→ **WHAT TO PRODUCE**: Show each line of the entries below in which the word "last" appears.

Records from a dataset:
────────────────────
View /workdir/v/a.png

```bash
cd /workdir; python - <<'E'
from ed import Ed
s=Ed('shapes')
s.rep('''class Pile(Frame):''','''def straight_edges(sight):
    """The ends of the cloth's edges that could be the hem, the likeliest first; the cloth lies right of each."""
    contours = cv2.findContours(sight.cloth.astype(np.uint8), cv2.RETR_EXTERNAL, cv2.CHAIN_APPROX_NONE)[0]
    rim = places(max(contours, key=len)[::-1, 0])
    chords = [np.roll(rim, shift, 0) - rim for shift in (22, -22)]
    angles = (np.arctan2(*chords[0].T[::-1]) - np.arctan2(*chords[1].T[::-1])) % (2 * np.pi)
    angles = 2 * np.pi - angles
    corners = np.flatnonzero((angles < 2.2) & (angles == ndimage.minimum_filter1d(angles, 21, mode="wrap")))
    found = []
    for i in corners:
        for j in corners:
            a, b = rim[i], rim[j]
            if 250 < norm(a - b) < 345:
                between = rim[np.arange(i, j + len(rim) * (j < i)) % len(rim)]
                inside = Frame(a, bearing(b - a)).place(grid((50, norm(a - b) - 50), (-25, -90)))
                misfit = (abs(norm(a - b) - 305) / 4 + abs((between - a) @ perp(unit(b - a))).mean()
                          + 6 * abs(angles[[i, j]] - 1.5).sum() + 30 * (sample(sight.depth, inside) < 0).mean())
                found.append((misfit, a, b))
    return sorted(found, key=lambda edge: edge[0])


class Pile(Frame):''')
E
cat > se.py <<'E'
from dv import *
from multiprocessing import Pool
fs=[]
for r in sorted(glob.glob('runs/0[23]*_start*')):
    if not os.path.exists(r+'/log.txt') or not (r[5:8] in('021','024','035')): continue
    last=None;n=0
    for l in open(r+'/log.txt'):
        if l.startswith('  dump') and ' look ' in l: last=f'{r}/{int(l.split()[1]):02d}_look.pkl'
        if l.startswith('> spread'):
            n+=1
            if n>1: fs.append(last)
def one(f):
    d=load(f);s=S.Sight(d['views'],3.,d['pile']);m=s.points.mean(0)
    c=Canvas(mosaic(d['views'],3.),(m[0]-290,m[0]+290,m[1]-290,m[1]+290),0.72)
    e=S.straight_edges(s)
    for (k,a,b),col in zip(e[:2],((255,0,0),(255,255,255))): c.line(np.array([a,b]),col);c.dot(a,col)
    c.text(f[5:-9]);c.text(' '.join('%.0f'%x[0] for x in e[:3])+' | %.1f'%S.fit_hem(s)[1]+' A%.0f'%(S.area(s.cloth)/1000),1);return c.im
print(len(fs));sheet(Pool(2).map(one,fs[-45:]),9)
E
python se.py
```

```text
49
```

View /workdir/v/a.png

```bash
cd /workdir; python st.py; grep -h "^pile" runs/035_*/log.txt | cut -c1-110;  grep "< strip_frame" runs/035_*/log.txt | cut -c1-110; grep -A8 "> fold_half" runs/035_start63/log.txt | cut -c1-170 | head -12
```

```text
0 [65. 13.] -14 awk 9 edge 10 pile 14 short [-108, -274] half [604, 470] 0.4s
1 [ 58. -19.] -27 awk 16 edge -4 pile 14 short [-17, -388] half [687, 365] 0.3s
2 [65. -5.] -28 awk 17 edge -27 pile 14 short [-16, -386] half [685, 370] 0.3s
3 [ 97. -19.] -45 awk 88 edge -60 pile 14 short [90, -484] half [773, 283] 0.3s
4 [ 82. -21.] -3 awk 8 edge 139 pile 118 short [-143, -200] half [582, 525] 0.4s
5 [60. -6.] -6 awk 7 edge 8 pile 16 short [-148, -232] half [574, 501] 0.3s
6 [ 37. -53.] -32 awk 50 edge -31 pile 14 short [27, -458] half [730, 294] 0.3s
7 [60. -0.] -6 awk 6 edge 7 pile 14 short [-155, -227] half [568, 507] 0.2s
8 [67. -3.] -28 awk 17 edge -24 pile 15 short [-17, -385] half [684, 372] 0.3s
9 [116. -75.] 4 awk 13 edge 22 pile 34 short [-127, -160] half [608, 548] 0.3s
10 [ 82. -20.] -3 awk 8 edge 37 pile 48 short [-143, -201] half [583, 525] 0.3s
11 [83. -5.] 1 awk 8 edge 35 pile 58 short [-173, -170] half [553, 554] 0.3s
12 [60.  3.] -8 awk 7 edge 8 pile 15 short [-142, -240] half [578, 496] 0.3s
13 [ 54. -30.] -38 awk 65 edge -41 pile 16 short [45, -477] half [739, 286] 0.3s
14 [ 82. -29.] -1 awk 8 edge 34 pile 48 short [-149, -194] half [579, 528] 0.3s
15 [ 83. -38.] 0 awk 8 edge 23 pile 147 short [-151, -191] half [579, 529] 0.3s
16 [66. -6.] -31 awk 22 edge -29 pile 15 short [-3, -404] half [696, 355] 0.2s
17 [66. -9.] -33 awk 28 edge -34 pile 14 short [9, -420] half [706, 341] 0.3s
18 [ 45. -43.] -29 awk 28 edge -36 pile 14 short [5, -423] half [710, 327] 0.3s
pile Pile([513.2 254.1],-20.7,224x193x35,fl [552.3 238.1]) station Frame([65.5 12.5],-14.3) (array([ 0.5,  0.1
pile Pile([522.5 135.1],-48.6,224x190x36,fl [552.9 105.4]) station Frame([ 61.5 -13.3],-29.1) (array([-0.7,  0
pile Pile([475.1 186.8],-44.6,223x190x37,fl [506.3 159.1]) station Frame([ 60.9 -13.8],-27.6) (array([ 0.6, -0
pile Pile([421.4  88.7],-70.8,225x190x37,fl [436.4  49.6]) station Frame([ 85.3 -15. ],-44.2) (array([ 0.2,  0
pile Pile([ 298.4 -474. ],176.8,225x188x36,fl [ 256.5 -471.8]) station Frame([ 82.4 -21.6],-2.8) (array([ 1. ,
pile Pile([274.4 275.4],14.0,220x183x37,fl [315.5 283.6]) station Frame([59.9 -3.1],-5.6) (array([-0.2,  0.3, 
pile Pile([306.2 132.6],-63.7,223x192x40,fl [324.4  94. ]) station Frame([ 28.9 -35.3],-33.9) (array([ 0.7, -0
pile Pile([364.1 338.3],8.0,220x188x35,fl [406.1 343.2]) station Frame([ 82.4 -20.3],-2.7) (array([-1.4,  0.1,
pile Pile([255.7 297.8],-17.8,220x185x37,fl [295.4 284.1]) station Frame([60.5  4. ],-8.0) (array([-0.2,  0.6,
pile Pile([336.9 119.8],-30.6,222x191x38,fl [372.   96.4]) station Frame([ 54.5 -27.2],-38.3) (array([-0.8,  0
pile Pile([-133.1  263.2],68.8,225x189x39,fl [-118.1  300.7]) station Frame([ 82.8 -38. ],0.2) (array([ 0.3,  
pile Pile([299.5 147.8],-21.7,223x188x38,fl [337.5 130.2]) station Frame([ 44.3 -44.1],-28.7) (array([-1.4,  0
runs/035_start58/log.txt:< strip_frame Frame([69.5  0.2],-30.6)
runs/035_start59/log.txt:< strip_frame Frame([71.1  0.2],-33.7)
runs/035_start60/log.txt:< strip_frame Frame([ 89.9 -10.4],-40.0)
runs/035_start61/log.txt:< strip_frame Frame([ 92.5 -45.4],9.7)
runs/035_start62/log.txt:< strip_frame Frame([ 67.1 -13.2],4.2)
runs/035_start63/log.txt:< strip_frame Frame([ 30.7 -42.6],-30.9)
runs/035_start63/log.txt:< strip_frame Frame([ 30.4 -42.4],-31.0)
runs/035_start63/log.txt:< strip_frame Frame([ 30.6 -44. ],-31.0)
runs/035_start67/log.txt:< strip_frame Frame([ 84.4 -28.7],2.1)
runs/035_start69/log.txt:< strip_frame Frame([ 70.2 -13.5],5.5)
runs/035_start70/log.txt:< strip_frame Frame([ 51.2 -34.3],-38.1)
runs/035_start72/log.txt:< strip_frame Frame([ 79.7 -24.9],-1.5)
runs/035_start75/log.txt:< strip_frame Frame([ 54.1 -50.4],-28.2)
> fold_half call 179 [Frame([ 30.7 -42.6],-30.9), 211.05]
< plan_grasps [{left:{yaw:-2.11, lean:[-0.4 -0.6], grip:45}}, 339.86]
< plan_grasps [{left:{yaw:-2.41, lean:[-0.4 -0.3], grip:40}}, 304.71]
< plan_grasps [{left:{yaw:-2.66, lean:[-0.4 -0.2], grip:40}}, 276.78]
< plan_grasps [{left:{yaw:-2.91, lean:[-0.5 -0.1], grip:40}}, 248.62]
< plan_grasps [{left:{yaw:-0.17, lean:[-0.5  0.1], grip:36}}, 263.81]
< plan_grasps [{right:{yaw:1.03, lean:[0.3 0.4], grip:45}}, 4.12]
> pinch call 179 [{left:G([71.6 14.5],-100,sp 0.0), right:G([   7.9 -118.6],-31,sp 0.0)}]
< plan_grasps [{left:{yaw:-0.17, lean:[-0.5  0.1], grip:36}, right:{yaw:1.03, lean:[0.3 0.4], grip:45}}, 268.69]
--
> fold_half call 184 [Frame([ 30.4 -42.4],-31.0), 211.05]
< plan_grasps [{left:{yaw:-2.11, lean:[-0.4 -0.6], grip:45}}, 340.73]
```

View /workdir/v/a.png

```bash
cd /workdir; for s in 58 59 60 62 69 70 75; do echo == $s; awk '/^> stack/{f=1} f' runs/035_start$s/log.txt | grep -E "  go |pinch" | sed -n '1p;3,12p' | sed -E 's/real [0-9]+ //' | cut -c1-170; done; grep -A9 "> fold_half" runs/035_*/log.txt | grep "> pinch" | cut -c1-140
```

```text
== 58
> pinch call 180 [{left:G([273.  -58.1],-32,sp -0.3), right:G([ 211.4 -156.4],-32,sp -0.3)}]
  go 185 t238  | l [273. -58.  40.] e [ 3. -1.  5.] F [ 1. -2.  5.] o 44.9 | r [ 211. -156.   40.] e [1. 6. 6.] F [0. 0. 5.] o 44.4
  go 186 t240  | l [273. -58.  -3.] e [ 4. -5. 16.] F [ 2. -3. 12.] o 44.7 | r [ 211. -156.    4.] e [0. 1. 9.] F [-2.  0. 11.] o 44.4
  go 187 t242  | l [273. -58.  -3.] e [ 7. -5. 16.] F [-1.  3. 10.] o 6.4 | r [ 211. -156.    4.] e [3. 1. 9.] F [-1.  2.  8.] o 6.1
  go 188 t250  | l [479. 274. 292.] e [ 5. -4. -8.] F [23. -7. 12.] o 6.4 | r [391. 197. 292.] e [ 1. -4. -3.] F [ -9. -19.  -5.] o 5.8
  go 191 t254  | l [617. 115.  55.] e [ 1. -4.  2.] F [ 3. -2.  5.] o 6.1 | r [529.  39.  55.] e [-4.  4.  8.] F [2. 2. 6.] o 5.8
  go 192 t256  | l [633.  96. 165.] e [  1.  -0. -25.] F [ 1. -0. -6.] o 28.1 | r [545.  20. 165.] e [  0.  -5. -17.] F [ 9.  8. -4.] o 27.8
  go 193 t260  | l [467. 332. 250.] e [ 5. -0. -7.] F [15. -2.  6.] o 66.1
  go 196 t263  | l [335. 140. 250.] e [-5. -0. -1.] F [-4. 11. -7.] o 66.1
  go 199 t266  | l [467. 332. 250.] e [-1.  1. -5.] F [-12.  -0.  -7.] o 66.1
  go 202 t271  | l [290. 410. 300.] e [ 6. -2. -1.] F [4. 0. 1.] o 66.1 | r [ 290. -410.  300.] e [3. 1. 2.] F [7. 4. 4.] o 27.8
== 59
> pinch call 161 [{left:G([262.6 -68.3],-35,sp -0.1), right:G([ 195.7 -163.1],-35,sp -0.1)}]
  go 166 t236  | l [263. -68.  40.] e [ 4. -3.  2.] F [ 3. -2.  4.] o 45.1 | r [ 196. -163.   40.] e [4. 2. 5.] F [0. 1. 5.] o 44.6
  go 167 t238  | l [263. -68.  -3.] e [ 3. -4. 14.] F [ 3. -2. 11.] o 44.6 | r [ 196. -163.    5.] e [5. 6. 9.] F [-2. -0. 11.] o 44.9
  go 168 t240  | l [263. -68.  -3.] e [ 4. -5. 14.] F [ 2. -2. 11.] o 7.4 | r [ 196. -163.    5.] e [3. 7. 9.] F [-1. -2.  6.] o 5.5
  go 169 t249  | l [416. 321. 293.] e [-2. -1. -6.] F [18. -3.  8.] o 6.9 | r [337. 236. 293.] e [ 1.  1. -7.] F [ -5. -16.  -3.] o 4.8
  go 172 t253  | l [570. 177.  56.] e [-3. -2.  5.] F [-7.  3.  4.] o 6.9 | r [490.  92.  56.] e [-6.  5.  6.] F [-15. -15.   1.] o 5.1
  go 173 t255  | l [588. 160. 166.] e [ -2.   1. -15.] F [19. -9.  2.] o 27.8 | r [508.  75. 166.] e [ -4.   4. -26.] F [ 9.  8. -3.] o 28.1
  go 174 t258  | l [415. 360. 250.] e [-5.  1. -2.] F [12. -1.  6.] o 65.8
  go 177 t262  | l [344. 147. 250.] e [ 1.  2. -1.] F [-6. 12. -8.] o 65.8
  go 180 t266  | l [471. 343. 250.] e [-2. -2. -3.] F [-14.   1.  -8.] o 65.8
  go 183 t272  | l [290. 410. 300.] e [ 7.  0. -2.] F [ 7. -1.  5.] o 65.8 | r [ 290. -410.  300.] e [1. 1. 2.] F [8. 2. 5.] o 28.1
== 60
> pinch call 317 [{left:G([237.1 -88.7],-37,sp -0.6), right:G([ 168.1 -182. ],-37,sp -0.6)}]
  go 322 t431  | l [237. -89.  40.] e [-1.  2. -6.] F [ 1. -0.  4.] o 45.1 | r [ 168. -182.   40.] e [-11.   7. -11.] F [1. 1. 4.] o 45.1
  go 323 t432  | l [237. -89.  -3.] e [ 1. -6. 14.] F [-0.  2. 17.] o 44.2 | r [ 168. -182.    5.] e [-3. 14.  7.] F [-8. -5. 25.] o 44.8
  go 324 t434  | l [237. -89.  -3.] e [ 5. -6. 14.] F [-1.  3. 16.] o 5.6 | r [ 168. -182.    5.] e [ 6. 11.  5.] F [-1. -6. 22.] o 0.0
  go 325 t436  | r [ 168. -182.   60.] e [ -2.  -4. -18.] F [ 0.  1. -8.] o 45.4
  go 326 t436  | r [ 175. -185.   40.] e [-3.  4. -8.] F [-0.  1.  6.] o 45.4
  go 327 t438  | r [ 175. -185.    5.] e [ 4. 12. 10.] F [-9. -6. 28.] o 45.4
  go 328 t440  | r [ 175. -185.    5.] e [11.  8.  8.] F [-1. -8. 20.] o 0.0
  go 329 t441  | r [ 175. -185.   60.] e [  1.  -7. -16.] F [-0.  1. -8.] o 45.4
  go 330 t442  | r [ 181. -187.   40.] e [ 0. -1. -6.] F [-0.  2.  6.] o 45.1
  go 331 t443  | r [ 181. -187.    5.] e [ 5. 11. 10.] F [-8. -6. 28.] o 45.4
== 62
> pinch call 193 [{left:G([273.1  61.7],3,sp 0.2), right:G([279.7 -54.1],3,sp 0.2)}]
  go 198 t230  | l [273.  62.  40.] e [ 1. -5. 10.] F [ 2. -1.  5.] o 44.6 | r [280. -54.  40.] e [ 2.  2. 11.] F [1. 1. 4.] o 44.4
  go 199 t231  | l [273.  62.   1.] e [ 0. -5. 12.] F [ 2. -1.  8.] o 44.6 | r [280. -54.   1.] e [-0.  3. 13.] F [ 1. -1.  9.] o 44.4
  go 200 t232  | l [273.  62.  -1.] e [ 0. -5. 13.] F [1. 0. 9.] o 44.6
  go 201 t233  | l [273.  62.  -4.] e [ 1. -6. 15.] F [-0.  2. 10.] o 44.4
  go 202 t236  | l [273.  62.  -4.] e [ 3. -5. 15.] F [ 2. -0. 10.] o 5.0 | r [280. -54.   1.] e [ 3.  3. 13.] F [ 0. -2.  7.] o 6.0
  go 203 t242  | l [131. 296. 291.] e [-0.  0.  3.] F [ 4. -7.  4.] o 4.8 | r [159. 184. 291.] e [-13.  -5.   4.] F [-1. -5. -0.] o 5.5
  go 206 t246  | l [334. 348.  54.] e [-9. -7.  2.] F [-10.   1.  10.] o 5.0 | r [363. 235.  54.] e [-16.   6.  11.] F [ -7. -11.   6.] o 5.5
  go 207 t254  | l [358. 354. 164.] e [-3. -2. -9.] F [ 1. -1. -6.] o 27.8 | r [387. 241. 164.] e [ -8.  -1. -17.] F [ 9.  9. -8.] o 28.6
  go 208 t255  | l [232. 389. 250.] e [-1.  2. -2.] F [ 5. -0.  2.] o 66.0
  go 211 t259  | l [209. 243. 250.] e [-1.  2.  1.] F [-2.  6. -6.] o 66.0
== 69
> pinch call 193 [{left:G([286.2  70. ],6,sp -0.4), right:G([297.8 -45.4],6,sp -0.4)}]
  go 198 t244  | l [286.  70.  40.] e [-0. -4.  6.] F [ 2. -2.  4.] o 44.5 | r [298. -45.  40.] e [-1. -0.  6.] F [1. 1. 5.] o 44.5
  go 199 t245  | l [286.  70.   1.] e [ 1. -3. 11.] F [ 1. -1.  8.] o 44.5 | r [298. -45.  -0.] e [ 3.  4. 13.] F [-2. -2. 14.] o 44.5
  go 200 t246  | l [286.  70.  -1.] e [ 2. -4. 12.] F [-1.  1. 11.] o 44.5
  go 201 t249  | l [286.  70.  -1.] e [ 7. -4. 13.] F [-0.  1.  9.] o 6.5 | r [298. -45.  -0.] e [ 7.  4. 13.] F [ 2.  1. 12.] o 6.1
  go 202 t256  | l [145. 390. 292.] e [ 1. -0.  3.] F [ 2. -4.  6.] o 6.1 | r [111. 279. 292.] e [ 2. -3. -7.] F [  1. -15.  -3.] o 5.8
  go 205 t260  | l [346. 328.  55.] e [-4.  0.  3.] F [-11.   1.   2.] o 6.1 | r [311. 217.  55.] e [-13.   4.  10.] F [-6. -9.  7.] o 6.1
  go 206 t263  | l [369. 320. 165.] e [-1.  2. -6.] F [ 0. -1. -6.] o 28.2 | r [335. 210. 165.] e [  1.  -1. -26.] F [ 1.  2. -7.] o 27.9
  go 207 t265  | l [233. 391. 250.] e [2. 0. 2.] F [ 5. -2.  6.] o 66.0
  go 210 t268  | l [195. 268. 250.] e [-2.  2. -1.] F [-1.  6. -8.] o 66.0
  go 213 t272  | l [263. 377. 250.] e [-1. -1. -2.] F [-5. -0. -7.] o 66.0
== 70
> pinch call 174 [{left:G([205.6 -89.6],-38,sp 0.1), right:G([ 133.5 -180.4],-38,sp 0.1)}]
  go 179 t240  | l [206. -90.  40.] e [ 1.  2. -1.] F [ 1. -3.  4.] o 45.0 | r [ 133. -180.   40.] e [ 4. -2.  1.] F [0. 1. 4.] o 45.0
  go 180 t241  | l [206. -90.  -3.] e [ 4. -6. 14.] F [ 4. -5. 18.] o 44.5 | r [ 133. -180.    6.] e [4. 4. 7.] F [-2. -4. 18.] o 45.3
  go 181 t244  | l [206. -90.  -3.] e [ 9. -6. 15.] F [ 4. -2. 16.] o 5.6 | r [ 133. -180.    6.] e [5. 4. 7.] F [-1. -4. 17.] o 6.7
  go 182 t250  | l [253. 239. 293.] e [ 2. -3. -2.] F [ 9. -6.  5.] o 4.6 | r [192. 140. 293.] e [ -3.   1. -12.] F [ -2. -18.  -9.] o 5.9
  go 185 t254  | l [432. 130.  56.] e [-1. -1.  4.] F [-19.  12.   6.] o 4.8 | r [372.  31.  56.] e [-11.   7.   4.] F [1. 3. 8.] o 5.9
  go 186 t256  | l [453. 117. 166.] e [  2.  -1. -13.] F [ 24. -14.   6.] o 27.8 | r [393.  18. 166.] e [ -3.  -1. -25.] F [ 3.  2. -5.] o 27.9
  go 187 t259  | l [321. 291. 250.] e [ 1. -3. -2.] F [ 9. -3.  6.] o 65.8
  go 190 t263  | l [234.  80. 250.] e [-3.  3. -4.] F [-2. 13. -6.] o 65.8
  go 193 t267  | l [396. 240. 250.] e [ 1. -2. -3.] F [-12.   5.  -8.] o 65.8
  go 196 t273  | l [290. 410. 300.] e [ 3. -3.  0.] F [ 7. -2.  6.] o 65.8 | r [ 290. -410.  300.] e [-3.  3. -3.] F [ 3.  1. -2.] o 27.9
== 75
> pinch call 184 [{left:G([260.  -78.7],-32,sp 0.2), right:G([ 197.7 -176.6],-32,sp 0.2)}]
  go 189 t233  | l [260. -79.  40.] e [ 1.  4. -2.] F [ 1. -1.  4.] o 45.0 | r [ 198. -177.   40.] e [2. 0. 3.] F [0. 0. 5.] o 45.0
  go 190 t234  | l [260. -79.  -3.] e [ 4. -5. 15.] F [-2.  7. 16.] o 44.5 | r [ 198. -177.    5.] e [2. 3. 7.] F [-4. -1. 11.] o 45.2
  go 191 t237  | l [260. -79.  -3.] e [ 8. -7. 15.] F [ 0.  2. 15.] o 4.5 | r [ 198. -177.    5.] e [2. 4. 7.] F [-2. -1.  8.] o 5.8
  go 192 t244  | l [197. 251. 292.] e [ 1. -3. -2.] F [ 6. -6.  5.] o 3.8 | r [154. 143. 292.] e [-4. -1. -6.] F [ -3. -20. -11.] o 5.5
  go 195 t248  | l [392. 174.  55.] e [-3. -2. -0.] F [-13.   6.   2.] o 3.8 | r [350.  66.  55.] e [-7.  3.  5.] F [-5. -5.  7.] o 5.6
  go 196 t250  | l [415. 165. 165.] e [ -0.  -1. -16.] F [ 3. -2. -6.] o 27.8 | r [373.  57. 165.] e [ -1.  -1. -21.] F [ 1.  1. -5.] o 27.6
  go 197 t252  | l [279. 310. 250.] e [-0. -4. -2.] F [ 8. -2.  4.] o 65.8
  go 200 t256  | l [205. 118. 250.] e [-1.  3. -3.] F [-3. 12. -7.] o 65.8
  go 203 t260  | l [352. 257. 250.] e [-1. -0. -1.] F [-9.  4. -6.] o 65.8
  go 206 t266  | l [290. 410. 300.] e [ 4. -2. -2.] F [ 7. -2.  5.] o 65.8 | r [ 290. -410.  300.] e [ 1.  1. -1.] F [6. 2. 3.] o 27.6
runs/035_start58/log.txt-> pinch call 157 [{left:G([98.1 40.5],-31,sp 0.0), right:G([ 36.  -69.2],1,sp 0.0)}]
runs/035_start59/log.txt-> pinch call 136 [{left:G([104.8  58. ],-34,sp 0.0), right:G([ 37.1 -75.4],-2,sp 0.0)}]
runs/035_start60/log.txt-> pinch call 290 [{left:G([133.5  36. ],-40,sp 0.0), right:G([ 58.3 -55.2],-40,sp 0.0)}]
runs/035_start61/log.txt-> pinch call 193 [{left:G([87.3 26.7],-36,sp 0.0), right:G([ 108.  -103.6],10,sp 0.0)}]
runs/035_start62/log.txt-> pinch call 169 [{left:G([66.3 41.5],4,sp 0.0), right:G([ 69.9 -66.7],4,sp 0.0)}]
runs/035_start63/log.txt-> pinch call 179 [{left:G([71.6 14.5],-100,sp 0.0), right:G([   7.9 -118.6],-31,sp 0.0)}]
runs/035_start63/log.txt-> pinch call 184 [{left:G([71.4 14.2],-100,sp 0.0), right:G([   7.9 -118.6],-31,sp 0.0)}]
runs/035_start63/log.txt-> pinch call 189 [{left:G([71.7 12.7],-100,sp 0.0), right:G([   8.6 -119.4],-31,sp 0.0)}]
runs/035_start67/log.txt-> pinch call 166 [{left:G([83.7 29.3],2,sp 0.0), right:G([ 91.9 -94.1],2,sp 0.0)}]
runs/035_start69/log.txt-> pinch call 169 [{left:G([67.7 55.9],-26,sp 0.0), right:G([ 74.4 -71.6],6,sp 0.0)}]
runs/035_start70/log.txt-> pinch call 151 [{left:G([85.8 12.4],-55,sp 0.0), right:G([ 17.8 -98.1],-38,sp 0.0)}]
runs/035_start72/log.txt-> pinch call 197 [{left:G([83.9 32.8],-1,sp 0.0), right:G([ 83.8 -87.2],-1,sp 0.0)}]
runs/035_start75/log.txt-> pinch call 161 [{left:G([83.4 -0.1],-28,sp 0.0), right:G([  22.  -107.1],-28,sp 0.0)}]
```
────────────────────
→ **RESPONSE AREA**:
    last=None;n=0
        if l.startswith('  dump') and ' look ' in l: last=f'{r}/{int(l.split()[1]):02d}_look.pkl'
            if n>1: fs.append(last)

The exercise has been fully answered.